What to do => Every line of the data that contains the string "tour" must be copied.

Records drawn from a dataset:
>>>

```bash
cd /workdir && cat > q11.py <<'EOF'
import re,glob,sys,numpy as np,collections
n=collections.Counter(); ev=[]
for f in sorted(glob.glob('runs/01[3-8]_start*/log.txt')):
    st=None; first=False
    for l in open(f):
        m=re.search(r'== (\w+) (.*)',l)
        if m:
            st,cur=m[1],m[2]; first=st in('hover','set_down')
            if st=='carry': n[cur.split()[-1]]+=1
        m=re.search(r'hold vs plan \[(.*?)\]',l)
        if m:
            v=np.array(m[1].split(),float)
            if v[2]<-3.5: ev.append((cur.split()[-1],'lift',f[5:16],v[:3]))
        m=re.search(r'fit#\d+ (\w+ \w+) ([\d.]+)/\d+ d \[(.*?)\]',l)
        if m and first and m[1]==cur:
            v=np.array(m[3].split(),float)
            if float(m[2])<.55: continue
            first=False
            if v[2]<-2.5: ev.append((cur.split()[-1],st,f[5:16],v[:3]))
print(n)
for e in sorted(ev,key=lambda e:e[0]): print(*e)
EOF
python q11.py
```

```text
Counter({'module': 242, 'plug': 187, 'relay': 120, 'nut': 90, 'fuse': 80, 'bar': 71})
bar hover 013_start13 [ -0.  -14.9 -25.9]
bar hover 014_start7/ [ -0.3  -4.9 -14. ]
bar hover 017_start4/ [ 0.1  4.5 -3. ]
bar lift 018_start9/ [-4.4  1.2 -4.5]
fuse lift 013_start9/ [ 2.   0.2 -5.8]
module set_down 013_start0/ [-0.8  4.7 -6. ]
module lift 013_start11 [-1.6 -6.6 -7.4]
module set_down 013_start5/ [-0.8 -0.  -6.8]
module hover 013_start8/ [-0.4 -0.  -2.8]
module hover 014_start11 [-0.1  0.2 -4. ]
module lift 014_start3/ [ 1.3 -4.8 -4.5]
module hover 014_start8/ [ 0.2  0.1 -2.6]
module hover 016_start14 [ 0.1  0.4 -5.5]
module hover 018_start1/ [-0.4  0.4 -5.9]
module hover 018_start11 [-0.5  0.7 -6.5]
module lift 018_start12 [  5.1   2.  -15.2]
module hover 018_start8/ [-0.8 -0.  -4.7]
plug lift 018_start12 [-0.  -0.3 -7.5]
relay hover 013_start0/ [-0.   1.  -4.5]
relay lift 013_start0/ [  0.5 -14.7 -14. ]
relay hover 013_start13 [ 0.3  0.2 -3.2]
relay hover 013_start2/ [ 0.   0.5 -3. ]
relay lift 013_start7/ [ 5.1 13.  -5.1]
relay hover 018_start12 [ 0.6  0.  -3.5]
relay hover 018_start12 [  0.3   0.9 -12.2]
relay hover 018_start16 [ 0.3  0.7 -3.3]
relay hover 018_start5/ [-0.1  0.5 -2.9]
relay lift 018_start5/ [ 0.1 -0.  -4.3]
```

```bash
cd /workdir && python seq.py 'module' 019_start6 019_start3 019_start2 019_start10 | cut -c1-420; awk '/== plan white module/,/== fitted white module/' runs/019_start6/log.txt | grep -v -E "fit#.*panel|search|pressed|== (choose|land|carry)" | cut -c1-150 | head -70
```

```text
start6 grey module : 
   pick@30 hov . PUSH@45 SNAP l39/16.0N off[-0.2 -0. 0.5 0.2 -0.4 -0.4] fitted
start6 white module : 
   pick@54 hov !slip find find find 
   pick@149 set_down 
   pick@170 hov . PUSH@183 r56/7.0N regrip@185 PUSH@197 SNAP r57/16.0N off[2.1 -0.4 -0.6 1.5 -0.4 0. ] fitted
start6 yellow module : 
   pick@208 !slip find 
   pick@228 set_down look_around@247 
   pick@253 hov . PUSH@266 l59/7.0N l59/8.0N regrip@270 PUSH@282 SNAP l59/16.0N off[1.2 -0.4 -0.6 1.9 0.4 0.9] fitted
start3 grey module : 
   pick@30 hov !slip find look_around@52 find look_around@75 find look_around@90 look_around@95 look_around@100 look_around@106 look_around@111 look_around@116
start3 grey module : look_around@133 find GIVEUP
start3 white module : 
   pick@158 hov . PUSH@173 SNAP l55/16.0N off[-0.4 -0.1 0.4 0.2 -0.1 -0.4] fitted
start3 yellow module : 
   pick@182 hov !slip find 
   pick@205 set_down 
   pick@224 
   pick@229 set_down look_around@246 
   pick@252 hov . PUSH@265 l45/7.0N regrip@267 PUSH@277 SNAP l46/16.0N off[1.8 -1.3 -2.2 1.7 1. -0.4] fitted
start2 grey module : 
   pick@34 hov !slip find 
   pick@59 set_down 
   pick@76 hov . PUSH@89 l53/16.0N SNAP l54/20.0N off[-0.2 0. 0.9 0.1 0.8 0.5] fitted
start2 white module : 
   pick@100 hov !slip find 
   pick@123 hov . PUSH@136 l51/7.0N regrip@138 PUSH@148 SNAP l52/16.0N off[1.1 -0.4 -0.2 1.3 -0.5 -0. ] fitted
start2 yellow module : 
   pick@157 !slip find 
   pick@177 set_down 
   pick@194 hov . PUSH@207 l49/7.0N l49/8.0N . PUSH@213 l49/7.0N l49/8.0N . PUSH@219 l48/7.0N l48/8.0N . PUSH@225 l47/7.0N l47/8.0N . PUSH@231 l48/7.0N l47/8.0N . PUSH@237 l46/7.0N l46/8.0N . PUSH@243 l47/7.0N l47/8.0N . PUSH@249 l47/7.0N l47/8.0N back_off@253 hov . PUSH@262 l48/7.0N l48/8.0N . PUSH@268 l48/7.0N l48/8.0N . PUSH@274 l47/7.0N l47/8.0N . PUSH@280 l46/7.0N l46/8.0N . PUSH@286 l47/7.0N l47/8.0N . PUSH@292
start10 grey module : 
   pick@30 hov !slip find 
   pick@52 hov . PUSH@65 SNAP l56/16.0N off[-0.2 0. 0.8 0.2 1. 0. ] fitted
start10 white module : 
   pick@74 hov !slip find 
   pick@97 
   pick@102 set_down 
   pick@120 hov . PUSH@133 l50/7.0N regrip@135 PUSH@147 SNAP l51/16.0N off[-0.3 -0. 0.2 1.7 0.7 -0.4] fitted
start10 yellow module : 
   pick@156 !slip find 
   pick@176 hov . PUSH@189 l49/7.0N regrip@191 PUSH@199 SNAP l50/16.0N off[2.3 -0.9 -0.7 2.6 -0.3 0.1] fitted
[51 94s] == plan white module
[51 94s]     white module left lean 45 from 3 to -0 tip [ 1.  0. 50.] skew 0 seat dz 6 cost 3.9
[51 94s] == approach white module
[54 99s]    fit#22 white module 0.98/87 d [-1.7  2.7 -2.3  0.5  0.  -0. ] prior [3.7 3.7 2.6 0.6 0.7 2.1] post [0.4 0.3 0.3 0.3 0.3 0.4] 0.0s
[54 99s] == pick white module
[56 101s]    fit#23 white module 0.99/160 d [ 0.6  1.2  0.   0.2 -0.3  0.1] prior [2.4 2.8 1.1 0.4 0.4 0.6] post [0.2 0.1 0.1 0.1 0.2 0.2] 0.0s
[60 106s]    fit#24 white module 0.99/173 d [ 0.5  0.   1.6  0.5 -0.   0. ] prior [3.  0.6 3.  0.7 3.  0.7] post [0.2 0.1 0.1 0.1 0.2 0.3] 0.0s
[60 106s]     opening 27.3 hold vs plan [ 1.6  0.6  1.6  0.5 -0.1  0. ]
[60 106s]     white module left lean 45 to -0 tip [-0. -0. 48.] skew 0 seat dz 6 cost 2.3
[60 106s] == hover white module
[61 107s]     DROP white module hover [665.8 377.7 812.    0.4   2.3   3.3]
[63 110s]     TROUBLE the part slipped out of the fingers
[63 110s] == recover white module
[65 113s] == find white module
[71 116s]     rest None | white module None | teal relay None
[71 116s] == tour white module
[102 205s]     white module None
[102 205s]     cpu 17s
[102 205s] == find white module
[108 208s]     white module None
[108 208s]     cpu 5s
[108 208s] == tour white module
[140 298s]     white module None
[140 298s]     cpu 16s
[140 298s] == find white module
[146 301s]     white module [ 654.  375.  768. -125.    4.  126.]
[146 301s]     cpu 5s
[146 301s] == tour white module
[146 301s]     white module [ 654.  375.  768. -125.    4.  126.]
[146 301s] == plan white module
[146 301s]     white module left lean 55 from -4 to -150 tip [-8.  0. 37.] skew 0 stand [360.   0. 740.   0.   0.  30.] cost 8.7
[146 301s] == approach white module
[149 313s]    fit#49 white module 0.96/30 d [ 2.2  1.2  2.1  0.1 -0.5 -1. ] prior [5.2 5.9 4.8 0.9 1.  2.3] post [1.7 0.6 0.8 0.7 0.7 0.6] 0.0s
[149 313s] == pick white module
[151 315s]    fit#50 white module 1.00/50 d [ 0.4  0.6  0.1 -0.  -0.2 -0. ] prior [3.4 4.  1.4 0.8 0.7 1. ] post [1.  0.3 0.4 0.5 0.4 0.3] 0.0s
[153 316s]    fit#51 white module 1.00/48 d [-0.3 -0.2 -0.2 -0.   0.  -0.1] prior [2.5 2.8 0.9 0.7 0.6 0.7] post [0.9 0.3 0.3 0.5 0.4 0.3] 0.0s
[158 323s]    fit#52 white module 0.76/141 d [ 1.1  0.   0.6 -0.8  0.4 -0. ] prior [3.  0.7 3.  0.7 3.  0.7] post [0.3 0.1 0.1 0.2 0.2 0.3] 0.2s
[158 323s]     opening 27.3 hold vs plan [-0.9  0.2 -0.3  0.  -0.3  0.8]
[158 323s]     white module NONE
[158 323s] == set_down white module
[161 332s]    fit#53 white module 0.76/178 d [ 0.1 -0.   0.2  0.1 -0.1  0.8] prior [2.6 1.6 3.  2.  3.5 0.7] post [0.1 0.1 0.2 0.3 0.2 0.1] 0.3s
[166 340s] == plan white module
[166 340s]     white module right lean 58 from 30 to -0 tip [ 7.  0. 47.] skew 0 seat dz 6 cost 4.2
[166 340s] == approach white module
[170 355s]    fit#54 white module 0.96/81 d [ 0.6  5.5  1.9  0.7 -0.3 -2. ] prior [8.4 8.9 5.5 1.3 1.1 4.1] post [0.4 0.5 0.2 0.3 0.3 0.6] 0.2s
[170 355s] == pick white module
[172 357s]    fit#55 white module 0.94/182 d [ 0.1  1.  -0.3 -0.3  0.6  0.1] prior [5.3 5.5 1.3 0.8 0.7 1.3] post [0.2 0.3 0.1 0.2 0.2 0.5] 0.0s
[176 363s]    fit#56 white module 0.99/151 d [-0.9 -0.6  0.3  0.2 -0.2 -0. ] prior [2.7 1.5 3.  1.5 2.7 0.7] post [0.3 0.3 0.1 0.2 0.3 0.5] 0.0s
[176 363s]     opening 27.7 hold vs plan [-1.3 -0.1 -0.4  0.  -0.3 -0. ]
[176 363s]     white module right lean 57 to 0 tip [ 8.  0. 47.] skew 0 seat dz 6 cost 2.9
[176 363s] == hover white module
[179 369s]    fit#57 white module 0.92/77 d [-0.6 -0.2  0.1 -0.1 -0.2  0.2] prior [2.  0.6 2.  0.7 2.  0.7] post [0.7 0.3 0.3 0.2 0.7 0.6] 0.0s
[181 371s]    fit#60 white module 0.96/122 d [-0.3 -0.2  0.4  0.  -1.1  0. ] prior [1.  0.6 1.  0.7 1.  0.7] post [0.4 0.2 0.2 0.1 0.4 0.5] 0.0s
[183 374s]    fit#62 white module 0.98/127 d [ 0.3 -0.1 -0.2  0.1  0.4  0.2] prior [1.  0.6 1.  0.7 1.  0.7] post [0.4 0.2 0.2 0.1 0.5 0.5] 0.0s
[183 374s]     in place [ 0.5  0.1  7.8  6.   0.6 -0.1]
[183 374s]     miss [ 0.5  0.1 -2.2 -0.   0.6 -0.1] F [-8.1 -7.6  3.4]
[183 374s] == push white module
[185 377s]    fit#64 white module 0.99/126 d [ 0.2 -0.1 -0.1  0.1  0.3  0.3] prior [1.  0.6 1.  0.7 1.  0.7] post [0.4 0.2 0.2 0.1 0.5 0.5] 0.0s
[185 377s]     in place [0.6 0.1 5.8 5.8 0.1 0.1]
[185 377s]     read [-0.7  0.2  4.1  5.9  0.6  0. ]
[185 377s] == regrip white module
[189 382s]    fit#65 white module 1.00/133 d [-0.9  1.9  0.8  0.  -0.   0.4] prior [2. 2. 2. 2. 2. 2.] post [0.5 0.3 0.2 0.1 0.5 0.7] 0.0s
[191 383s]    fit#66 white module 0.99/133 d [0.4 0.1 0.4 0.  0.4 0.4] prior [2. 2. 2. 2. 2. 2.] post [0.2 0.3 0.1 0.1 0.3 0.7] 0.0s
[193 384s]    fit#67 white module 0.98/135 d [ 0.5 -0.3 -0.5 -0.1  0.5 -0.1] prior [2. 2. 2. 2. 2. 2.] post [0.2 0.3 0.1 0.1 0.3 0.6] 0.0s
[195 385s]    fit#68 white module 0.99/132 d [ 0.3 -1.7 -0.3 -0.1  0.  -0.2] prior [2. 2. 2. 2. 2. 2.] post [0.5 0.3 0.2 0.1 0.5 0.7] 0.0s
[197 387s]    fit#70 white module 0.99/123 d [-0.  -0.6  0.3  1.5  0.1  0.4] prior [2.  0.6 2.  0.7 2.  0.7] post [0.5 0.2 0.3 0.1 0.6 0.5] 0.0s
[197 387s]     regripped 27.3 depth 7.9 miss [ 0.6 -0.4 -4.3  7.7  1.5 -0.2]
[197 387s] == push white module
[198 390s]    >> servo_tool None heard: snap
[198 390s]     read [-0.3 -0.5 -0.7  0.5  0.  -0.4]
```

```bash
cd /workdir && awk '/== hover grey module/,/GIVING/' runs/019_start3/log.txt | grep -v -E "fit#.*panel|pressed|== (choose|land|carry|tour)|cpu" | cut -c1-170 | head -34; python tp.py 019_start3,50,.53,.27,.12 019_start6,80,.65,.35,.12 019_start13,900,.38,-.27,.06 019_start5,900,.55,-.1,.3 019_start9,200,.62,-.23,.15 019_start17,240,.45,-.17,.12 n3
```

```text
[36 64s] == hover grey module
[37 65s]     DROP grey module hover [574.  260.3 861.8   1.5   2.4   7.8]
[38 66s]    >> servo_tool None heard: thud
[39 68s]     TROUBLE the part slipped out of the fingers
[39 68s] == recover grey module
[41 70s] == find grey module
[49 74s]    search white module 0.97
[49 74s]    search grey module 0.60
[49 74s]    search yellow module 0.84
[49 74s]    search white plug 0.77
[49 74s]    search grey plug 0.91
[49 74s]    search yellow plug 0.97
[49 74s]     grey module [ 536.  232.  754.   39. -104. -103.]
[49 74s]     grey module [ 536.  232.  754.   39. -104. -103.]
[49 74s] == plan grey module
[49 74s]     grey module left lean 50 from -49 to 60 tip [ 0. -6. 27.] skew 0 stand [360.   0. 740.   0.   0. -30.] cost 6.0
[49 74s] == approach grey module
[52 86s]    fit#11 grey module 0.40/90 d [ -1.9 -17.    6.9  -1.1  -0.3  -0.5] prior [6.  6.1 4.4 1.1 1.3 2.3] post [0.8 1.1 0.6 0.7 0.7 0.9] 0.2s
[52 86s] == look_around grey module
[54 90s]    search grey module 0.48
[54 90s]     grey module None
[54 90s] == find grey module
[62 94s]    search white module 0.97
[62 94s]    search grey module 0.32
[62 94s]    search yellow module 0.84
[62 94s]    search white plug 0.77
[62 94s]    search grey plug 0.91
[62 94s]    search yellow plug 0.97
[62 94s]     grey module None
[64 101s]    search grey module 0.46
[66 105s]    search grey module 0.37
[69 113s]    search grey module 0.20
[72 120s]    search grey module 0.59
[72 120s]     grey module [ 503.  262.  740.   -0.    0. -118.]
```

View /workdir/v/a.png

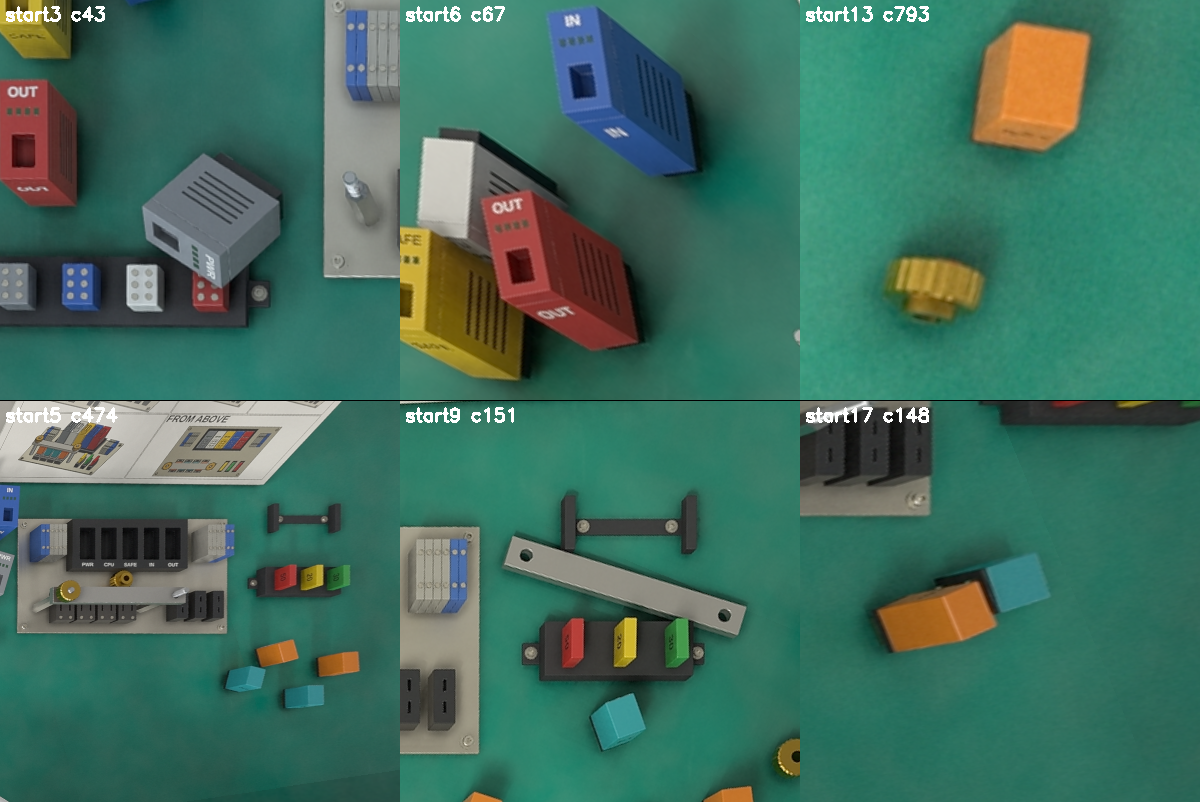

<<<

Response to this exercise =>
[71 116s] == tour white module
[108 208s] == tour white module
[146 301s] == tour white module
cd /workdir && awk '/== hover grey module/,/GIVING/' runs/019_start3/log.txt | grep -v -E "fit#.*panel|pressed|== (choose|land|carry|tour)|cpu" | cut -c1-170 | head -34; python tp.py 019_start3,50,.53,.27,.12 019_start6,80,.65,.35,.12 019_start13,900,.38,-.27,.06 019_start5,900,.55,-.1,.3 019_start9,200,.62,-.23,.15 019_start17,240,.45,-.17,.12 n3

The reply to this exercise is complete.